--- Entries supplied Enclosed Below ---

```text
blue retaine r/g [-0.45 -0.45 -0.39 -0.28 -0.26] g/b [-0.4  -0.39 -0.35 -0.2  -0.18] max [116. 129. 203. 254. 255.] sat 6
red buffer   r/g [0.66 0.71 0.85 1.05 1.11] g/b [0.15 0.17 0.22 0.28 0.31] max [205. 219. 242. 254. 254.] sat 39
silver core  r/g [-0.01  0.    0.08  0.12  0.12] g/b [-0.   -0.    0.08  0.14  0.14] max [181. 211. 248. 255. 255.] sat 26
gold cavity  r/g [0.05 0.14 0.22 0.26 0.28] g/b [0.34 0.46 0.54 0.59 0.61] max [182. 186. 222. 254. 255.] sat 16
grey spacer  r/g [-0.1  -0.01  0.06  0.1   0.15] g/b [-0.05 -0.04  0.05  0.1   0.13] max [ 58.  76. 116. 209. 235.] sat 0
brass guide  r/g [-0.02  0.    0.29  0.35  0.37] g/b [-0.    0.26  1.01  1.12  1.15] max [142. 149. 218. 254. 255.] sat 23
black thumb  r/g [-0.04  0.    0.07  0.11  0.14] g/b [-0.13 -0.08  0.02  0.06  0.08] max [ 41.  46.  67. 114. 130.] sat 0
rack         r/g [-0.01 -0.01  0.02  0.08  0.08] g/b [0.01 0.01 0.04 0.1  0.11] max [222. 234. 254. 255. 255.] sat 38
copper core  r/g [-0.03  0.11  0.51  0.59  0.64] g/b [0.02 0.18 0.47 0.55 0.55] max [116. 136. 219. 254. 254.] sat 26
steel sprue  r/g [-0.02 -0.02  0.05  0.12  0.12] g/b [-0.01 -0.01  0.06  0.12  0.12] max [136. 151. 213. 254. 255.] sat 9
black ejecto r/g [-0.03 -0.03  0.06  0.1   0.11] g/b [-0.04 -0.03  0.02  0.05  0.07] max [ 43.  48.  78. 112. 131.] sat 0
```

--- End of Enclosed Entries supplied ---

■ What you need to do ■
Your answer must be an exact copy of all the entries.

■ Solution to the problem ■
```text
blue retaine r/g [-0.45 -0.45 -0.39 -0.28 -0.26] g/b [-0.4  -0.39 -0.35 -0.2  -0.18] max [116. 129. 203. 254. 255.] sat 6
red buffer   r/g [0.66 0.71 0.85 1.05 1.11] g/b [0.15 0.17 0.22 0.28 0.31] max [205. 219. 242. 254. 254.] sat 39
silver core  r/g [-0.01  0.    0.08  0.12  0.12] g/b [-0.   -0.    0.08  0.14  0.14] max [181. 211. 248. 255. 255.] sat 26
gold cavity  r/g [0.05 0.14 0.22 0.26 0.28] g/b [0.34 0.46 0.54 0.59 0.61] max [182. 186. 222. 254. 255.] sat 16
grey spacer  r/g [-0.1  -0.01  0.06  0.1   0.15] g/b [-0.05 -0.04  0.05  0.1   0.13] max [ 58.  76. 116. 209. 235.] sat 0
brass guide  r/g [-0.02  0.    0.29  0.35  0.37] g/b [-0.    0.26  1.01  1.12  1.15] max [142. 149. 218. 254. 255.] sat 23
black thumb  r/g [-0.04  0.    0.07  0.11  0.14] g/b [-0.13 -0.08  0.02  0.06  0.08] max [ 41.  46.  67. 114. 130.] sat 0
rack         r/g [-0.01 -0.01  0.02  0.08  0.08] g/b [0.01 0.01 0.04 0.1  0.11] max [222. 234. 254. 255. 255.] sat 38
copper core  r/g [-0.03  0.11  0.51  0.59  0.64] g/b [0.02 0.18 0.47 0.55 0.55] max [116. 136. 219. 254. 254.] sat 26
steel sprue  r/g [-0.02 -0.02  0.05  0.12  0.12] g/b [-0.01 -0.01  0.06  0.12  0.12] max [136. 151. 213. 254. 255.] sat 9
black ejecto r/g [-0.03 -0.03  0.06  0.1   0.11] g/b [-0.04 -0.03  0.02  0.05  0.07] max [ 43.  48.  78. 112. 131.] sat 0
```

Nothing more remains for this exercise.